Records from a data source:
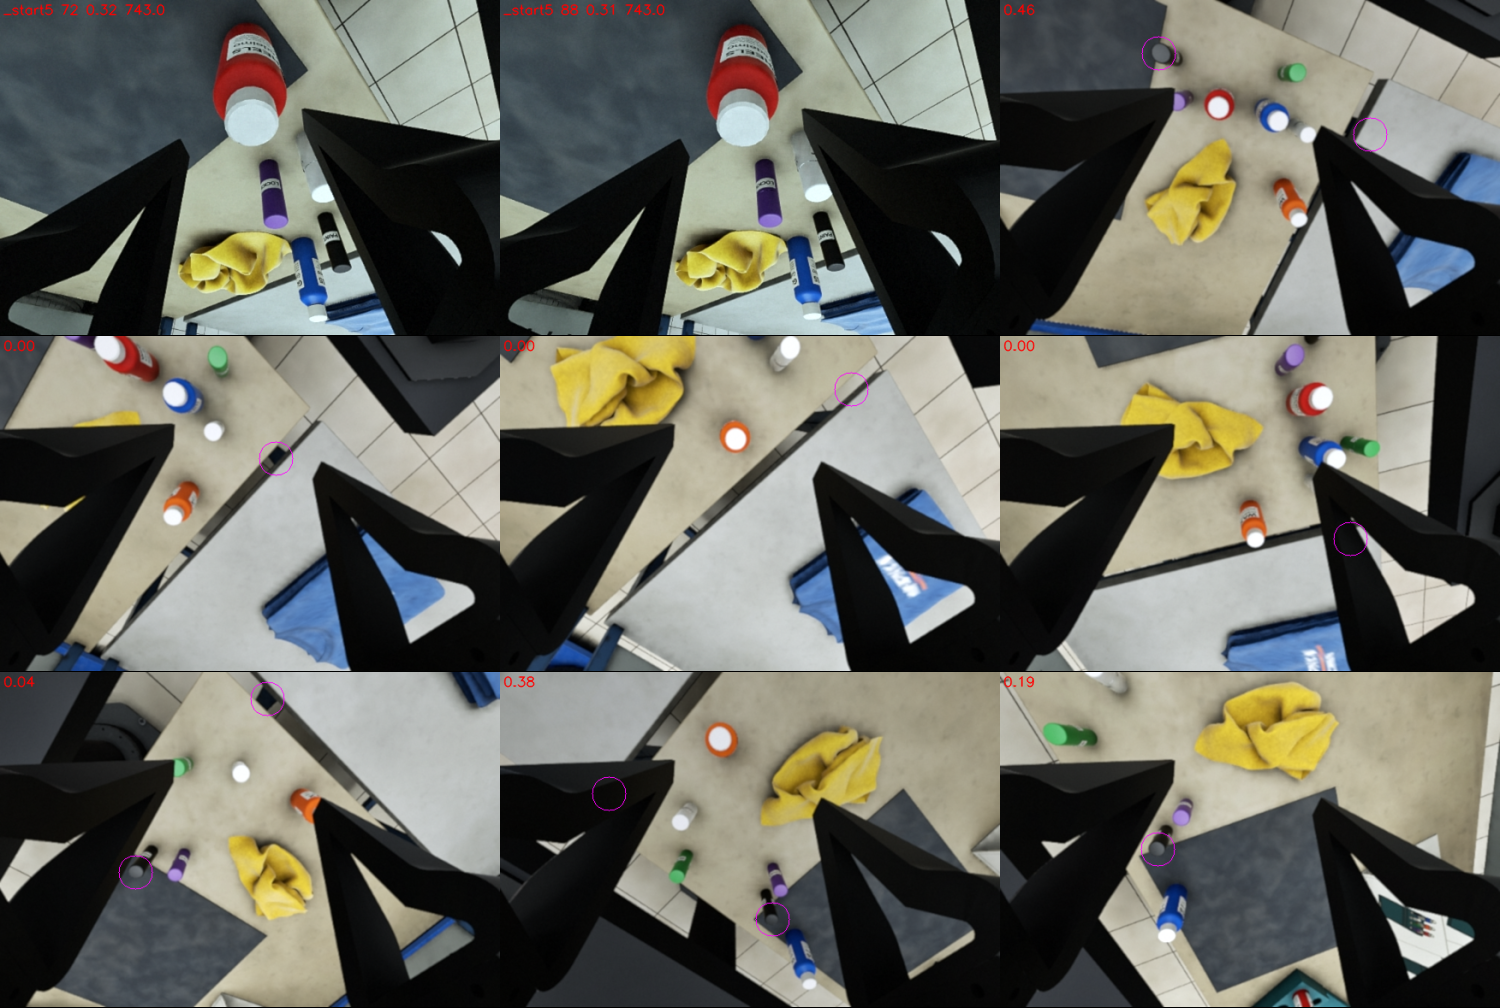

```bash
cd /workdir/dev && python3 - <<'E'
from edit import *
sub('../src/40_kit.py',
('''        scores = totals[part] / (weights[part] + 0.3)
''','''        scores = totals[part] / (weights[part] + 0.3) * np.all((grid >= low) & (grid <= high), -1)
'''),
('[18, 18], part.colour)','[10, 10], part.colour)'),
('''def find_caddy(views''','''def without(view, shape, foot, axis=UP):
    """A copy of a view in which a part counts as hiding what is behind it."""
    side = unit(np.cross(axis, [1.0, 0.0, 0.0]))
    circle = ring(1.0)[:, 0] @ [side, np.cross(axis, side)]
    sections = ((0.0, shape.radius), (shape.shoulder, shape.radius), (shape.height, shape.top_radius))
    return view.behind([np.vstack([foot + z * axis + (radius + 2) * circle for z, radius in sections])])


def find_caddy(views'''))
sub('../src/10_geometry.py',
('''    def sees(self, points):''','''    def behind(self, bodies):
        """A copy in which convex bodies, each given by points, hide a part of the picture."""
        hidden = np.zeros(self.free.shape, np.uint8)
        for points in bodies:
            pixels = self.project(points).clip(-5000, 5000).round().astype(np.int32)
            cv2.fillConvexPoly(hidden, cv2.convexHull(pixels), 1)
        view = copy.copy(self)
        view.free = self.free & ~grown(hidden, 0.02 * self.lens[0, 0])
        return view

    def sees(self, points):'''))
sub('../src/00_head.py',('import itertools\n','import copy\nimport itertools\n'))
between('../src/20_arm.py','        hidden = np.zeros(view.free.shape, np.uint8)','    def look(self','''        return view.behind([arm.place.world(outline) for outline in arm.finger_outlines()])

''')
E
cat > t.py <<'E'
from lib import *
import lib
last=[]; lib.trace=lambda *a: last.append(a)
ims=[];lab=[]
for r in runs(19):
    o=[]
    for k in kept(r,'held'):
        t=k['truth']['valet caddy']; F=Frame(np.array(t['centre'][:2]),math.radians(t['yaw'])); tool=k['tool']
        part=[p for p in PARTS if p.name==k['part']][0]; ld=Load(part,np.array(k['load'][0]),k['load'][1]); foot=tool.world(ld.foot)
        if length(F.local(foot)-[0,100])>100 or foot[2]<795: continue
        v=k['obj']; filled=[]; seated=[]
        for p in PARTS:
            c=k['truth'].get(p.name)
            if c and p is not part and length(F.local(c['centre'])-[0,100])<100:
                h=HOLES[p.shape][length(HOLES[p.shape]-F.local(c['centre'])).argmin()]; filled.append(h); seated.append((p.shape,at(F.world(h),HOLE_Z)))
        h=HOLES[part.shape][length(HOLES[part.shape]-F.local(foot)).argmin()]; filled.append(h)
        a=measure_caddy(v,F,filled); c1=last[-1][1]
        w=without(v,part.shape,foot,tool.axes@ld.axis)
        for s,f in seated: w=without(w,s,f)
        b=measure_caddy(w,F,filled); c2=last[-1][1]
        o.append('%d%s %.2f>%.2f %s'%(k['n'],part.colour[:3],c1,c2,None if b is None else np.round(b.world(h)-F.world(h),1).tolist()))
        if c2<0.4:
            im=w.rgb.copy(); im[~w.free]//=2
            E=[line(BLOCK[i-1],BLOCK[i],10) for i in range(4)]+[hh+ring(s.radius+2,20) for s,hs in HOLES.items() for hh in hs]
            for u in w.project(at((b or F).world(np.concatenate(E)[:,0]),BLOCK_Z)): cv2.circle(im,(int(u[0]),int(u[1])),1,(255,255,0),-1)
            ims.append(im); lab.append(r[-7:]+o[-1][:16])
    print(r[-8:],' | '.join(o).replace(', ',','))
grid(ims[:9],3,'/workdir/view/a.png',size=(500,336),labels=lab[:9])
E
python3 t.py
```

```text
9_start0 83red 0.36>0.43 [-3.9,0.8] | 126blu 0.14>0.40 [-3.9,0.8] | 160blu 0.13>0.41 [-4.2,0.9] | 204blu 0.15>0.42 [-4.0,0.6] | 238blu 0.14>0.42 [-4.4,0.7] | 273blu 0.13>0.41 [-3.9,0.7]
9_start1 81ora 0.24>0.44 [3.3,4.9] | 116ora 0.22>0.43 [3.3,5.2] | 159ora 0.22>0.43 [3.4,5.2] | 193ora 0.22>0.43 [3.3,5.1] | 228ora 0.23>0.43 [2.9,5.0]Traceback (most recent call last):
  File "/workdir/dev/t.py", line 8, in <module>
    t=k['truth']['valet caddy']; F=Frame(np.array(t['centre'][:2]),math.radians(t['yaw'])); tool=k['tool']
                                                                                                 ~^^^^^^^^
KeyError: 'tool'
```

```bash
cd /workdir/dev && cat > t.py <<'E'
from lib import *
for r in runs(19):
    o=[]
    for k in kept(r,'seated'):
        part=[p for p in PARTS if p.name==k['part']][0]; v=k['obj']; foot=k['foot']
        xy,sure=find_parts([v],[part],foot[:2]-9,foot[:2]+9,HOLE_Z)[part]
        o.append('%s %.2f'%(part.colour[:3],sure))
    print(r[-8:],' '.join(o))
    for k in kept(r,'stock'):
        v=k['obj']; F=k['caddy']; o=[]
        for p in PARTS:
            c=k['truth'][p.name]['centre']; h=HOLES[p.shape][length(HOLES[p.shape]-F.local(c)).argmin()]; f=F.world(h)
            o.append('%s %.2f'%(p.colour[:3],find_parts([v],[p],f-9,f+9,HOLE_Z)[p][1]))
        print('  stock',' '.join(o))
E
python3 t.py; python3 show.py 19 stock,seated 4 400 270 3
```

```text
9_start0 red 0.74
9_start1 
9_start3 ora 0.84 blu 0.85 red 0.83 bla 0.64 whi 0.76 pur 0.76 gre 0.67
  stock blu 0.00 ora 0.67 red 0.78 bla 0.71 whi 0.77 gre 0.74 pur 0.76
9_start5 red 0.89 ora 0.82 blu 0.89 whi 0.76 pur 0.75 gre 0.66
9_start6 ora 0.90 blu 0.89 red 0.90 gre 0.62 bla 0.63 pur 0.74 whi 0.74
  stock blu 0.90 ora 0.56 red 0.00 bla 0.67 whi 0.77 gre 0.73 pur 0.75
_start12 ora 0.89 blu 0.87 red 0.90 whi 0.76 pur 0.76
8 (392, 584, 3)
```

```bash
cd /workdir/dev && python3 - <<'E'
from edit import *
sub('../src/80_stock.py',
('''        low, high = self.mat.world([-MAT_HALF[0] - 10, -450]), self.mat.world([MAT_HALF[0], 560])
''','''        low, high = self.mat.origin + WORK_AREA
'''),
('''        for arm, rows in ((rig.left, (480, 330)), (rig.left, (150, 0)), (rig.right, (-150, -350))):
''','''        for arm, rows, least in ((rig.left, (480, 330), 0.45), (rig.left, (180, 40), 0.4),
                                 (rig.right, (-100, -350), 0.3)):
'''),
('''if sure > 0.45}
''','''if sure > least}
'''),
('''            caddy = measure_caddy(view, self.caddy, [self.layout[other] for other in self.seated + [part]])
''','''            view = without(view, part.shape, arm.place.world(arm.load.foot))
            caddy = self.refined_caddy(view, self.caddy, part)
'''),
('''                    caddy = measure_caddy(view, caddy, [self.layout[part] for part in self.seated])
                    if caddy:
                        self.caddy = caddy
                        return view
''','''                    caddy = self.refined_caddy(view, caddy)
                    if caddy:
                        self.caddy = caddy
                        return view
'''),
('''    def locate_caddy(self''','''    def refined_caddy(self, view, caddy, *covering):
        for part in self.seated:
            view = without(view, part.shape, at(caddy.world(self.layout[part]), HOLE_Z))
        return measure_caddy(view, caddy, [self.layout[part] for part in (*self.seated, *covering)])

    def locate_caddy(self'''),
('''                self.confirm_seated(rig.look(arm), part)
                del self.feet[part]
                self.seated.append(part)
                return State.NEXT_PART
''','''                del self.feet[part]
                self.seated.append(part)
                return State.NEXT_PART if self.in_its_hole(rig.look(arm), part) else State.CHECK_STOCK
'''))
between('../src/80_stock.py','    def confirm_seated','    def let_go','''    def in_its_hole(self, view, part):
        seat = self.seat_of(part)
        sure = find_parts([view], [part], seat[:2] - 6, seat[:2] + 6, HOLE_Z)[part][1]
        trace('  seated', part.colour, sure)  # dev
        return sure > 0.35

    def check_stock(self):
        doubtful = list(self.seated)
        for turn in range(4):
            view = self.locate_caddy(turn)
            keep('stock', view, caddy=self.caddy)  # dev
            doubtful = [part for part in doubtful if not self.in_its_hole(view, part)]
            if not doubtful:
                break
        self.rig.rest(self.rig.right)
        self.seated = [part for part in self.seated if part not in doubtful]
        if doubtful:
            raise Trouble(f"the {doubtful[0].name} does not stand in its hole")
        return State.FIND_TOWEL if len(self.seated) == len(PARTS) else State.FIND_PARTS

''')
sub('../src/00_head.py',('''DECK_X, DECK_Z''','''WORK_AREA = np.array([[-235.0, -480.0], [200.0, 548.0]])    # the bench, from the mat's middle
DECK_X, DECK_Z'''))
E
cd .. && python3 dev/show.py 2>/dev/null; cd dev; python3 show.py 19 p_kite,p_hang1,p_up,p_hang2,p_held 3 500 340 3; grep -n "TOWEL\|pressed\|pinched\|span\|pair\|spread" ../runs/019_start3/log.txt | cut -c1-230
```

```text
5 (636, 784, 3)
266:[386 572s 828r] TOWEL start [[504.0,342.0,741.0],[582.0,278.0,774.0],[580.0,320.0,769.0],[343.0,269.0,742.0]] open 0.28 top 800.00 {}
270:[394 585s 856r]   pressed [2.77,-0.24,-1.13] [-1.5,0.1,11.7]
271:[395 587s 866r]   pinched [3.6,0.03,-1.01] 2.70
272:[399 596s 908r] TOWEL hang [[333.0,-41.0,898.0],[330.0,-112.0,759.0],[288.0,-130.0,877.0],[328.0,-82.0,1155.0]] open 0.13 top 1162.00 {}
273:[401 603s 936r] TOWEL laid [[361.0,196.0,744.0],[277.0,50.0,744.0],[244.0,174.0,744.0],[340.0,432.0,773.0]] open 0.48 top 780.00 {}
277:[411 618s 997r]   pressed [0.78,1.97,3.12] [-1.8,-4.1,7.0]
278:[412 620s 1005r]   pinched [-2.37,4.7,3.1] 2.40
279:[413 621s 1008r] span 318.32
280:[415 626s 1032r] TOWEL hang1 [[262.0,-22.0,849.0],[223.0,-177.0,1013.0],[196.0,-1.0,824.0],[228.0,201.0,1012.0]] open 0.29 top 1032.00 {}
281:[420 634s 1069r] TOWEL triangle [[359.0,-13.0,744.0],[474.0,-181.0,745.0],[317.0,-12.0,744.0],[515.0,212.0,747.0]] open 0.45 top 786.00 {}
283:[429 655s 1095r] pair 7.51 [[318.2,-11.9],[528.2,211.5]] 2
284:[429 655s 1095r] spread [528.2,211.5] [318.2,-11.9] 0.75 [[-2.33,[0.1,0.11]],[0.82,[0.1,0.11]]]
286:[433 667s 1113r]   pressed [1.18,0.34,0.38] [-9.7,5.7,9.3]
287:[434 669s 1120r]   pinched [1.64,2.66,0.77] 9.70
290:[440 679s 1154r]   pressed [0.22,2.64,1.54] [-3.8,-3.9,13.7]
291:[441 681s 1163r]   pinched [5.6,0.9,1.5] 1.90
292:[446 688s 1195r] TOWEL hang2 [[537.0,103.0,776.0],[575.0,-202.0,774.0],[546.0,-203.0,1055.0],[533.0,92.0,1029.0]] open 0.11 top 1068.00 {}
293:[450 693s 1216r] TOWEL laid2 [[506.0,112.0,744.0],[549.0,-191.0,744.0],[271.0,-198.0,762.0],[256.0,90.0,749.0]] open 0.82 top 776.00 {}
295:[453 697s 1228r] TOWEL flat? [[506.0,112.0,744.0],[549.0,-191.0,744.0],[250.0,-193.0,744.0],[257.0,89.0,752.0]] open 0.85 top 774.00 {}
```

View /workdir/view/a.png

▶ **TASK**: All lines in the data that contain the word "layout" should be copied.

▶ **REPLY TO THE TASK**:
('''            caddy = measure_caddy(view, self.caddy, [self.layout[other] for other in self.seated + [part]])
('''                    caddy = measure_caddy(view, caddy, [self.layout[part] for part in self.seated])
            view = without(view, part.shape, at(caddy.world(self.layout[part]), HOLE_Z))
        return measure_caddy(view, caddy, [self.layout[part] for part in (*self.seated, *covering)])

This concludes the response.